With that being said, we may be seeing a shift in sentiment due to several factors:

  1. The ECB deciding to print and buy as much sovereign debt it can lay its hands on.
  2. The European sovereign debt backstop facility
  3. The Fed’s currency swap facilities
  4. European banks are generating profits (granted due to exceptionally easy monetary policies, but profits nonetheless)

The price action seen last week could be an indication of things to come. As the euro declined an astounding 5.58% from the peak on May 10, European stocks rose in all but one of 18 western European markets with the Stoxx Europe 600 Index rallying by 4.8%, the most in 10 months. At the same time, a measure of banks in the index gained 6.7%.

As the world was imploding back in the Fall of 2008 and the TARP (along with globally coordinated quantitative easing) were being implemented, the S&P 500 continued to trend down until reaching a bottom on March 9, 2009. From there of course we’ve seen about a 70% gain to April 26 of this year.

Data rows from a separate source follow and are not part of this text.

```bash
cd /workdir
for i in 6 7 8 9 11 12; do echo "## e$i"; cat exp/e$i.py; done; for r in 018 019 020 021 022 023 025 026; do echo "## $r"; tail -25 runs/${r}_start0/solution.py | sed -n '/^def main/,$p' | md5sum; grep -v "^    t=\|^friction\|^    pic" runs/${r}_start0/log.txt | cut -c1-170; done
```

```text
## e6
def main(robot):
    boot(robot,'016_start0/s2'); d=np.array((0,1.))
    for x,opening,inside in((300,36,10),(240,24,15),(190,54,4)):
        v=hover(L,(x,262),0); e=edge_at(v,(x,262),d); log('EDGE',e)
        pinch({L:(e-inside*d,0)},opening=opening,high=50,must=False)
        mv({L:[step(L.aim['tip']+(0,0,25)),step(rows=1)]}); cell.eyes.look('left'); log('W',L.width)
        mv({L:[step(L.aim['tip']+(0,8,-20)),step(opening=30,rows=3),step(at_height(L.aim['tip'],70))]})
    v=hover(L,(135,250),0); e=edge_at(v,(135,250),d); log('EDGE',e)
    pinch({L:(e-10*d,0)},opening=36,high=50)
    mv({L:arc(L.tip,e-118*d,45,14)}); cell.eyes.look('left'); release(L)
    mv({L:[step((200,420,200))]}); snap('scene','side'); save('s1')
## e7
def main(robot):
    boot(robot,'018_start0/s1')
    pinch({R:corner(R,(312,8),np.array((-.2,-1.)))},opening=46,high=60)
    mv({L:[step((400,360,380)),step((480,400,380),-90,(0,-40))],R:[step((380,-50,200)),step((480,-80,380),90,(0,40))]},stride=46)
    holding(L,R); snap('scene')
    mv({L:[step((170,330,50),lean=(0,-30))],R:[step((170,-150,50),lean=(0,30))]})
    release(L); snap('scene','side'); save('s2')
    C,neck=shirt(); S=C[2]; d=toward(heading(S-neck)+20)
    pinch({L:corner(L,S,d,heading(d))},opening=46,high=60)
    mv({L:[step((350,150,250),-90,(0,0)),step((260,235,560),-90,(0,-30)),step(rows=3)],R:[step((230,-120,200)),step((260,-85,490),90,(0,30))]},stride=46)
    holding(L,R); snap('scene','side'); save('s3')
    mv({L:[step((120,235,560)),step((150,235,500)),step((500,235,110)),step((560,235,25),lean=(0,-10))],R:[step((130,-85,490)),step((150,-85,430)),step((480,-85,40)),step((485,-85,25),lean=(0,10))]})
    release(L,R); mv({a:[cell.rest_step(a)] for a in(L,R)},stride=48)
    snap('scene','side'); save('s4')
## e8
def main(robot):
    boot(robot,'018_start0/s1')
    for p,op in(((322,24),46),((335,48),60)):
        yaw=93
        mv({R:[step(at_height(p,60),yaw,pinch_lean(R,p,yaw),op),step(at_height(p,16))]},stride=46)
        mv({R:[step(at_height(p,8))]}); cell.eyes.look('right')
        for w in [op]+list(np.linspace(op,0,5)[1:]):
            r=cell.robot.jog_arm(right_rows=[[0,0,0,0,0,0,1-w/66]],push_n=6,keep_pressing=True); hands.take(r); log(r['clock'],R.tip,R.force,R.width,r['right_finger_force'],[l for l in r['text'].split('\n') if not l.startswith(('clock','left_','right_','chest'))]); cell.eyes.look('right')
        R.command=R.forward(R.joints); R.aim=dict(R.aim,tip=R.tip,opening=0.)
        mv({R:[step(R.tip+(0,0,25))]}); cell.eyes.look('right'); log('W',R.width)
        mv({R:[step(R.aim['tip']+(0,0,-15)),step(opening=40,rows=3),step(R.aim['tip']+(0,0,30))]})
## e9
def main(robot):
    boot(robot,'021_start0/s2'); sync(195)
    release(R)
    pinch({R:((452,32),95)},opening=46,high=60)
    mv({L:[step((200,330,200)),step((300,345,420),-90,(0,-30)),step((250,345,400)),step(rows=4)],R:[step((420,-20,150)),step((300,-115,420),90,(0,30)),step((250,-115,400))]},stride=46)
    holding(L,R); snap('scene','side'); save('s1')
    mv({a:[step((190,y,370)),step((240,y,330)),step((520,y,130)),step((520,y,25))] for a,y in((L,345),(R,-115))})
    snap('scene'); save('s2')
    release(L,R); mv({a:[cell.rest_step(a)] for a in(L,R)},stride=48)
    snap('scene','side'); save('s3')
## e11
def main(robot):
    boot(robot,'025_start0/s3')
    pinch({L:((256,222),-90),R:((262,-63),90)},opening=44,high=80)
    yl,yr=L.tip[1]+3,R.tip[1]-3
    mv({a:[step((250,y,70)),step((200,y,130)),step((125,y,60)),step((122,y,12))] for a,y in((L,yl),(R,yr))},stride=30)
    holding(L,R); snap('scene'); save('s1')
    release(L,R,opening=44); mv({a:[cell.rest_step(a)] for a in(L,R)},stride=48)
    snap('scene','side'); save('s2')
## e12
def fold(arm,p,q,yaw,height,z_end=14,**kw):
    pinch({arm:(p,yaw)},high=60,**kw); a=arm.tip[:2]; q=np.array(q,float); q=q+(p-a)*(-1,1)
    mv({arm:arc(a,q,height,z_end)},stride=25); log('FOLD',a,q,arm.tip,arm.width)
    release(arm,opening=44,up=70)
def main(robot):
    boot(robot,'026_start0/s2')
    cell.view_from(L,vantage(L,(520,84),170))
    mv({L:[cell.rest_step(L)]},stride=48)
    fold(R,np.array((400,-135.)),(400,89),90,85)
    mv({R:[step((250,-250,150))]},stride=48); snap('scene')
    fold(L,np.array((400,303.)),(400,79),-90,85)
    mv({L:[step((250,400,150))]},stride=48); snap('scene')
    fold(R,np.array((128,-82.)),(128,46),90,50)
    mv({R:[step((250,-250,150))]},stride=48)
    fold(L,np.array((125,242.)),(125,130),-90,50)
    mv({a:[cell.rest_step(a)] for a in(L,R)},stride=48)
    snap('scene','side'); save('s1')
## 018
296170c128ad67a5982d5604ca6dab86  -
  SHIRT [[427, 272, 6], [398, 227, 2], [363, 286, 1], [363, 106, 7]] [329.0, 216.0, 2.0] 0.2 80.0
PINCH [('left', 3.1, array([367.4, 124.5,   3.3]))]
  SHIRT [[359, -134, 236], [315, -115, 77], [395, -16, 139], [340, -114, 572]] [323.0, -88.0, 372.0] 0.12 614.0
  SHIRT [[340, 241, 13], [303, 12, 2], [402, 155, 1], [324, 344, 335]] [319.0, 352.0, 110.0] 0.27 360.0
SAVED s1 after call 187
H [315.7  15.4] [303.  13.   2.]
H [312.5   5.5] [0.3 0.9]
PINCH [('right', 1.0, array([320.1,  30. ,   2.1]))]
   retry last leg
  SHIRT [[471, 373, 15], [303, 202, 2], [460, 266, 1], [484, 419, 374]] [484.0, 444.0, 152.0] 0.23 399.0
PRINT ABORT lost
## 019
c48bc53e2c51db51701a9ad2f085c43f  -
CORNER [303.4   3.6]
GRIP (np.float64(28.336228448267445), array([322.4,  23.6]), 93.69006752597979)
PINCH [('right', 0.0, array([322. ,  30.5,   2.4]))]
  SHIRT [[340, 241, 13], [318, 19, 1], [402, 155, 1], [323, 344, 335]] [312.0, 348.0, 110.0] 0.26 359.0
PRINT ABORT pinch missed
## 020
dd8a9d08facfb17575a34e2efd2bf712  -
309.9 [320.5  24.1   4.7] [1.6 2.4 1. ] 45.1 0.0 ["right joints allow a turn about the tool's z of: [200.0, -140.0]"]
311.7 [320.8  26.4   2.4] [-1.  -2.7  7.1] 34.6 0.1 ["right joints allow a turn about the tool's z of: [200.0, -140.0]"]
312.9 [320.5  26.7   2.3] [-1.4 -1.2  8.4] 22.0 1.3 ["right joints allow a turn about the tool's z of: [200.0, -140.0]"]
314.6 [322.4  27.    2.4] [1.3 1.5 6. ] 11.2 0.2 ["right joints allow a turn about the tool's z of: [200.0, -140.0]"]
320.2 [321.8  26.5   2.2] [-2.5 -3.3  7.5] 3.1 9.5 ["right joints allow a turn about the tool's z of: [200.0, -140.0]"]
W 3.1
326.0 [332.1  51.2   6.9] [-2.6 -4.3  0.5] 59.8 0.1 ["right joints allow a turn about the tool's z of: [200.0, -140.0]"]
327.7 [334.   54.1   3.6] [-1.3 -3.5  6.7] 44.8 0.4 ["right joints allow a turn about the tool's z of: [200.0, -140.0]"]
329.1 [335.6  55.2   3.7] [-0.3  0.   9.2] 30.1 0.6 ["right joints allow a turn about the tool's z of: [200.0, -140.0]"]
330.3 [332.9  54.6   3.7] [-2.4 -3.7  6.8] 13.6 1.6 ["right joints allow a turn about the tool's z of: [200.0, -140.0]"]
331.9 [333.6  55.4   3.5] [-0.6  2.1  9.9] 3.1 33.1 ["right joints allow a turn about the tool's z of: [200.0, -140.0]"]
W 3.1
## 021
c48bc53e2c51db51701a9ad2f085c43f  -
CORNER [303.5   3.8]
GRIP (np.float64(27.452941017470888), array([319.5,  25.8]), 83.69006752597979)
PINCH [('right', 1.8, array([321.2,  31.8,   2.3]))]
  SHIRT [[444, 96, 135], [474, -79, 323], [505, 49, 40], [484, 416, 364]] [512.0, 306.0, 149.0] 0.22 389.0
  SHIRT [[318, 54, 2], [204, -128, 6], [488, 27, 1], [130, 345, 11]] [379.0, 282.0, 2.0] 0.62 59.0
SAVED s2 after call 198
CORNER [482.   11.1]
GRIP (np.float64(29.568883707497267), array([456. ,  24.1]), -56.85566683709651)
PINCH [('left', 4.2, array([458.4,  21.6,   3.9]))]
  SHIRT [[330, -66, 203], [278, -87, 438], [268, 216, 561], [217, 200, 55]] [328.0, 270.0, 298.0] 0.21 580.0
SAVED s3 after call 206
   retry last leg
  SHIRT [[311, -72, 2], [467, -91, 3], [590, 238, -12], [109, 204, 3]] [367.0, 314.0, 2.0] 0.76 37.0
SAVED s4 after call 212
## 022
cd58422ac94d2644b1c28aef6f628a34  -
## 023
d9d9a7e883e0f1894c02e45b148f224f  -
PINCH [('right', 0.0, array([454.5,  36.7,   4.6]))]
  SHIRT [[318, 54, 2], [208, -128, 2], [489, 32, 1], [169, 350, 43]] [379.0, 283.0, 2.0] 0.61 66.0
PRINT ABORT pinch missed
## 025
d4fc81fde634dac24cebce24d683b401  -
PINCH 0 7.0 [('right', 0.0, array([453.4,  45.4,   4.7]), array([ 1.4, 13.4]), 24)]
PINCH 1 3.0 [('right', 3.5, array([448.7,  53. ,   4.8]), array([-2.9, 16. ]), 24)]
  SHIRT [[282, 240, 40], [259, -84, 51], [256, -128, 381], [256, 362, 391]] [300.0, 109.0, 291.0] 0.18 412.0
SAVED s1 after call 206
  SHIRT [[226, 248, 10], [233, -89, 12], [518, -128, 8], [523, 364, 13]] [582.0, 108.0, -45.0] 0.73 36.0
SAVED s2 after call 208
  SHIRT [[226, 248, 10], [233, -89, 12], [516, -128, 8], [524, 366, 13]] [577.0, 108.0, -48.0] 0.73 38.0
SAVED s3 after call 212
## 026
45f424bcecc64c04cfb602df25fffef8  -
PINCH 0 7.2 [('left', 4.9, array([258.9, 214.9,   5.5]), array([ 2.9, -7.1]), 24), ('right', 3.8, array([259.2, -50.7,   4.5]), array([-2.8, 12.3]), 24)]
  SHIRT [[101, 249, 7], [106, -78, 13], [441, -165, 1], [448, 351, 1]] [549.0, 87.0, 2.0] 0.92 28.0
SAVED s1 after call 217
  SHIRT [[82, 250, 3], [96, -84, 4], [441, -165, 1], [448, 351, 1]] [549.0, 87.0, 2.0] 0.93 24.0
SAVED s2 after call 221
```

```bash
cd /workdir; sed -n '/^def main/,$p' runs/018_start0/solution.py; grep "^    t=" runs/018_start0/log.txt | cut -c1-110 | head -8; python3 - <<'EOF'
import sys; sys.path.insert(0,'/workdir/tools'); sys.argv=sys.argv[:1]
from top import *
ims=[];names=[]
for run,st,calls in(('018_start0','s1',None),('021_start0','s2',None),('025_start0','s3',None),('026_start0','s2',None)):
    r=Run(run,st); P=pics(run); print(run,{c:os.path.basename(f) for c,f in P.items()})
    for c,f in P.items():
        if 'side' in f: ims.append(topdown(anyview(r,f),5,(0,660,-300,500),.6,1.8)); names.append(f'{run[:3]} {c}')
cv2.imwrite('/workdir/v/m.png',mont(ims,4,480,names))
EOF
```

What this shows is that coordinated and extraordinary actions by Central Banks and governments can support the system and cause rapid, strong growth to occur no matter to what degree things are disintegrating. And while this may seem somewhat obvious in retrospect, it certainly wasn’t the view when the global financial system looked as if it was falling into the abyss.

If you compare the Lehman collapse to the current European sovereign debt crisis, with the TARP being analogous to the €700 billion EU backstop facility, we may see markets react positively at a far more rapid pace exactly because investors have recently traded through a similar circumstance and have witnessed the eventual outcome. So, while I said on April 22 that the euro would move into the lower 1.20’s, after over 900 pips of depreciation what I’m saying now is that it’s time to close short euro positions and look for a bounce into the mid 1.25’s with an eventual move towards the lower 1.28’s.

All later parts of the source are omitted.